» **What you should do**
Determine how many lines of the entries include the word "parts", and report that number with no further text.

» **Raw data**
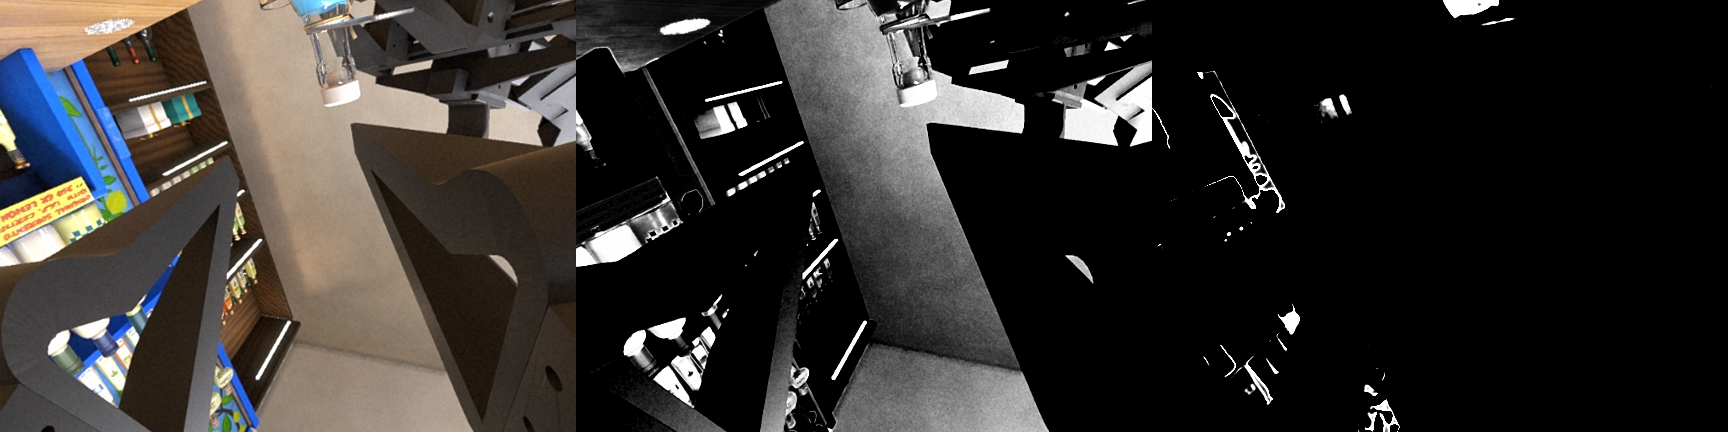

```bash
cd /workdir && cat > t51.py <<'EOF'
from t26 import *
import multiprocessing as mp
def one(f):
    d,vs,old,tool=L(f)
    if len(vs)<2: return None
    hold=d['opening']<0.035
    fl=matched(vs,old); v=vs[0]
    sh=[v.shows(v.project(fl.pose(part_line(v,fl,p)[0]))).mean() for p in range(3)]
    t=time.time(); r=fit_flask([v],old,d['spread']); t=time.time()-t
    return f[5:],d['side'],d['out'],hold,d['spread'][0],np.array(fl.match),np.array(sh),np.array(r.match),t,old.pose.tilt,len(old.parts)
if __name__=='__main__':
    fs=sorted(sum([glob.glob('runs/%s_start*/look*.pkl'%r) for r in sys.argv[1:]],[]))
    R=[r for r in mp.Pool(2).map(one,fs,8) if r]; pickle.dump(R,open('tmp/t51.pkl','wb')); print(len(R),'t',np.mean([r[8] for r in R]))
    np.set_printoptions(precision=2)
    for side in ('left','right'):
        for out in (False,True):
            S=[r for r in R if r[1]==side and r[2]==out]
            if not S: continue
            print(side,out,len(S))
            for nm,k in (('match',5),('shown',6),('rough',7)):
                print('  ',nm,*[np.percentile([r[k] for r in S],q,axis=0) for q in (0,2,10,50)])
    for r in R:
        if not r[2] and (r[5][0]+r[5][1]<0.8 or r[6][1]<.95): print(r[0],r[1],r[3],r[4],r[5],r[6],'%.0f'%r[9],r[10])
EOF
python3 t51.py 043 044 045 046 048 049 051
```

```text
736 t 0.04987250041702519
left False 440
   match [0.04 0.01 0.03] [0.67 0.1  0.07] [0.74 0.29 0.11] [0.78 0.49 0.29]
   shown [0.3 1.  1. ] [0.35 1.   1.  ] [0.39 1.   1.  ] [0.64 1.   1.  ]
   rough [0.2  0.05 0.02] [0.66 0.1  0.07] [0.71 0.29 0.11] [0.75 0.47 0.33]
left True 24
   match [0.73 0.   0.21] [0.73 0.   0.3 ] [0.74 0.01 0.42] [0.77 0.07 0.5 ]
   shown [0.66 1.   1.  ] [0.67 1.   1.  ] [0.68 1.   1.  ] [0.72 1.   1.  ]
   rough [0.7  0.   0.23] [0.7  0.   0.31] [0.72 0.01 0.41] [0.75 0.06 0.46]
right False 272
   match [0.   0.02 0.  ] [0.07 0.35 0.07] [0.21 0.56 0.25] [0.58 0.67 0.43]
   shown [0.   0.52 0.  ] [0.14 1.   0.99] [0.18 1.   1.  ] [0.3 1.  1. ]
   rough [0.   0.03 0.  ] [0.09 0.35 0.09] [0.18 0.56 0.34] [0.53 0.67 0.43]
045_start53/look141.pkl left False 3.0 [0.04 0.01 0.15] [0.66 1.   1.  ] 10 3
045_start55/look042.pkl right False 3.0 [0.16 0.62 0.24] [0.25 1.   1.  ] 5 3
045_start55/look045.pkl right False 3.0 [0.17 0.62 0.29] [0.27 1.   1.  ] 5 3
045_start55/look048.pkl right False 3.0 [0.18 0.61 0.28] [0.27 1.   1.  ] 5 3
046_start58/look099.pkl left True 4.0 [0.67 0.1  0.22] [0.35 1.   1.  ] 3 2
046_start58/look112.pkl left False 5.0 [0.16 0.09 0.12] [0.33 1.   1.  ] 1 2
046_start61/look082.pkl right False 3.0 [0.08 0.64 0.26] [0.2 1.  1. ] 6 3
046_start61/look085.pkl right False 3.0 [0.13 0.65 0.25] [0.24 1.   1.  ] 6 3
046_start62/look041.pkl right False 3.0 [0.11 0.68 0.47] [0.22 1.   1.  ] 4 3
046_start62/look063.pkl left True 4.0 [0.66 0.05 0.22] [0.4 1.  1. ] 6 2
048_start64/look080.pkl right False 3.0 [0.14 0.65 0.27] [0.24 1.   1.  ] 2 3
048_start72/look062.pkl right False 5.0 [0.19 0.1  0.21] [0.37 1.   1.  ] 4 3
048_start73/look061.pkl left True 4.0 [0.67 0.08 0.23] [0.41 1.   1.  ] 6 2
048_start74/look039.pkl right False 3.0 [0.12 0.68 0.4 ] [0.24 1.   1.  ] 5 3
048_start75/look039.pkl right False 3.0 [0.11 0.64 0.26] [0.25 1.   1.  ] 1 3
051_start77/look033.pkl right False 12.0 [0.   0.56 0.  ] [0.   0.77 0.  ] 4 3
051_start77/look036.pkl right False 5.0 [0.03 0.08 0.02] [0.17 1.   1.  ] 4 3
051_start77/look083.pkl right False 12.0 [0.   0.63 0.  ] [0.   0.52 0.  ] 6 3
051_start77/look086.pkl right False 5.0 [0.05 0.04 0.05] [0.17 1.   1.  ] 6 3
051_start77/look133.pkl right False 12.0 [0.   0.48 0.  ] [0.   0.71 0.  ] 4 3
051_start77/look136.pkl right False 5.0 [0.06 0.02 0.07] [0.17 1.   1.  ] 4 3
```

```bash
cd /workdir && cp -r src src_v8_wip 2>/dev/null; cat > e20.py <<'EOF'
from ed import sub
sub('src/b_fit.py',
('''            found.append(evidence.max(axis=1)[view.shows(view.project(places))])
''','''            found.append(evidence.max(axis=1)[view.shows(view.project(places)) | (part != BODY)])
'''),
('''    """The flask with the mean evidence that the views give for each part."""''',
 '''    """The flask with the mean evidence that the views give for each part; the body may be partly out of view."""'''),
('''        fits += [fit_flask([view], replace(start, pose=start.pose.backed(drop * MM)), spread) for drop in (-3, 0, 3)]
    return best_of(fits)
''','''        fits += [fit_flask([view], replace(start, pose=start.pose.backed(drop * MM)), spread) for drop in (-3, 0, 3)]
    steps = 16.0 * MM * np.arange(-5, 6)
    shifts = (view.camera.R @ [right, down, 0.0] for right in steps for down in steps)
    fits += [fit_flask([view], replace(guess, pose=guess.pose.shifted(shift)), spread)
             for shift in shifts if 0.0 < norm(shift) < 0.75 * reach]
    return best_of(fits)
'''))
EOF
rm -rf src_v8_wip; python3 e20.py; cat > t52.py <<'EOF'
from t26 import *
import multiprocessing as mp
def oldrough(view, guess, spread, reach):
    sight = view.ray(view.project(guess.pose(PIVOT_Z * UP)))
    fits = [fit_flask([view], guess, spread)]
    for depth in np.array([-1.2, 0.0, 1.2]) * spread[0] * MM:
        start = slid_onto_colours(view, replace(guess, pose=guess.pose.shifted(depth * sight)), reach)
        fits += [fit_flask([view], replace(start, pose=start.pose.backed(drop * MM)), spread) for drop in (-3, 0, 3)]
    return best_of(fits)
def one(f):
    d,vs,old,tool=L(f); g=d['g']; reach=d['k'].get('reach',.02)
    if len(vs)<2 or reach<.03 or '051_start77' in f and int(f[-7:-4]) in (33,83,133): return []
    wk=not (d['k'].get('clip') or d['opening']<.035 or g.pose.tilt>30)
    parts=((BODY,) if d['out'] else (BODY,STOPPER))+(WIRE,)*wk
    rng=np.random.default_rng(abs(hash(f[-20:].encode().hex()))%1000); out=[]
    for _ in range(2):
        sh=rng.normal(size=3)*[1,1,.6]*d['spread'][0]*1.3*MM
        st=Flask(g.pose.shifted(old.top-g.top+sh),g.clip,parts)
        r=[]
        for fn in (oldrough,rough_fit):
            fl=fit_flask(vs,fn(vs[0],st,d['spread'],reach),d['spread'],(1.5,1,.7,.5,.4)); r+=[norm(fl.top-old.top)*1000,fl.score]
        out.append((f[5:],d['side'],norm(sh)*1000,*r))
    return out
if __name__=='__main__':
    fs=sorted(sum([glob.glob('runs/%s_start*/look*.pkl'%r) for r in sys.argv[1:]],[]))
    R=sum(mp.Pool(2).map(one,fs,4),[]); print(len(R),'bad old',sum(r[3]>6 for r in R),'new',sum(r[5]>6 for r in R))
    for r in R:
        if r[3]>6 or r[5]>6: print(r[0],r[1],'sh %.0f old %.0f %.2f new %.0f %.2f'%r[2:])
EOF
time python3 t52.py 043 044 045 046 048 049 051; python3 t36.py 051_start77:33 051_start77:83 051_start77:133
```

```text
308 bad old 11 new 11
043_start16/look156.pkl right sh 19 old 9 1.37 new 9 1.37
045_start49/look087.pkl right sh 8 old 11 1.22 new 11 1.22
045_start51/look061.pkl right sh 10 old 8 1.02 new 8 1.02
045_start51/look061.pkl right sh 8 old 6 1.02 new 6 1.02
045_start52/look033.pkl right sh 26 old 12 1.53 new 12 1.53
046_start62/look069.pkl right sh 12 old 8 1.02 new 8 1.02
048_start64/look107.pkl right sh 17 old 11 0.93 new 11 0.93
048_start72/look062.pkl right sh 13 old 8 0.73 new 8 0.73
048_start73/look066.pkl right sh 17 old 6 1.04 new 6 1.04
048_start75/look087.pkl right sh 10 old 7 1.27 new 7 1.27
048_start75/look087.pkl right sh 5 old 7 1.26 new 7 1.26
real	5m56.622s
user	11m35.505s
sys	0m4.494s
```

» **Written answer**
3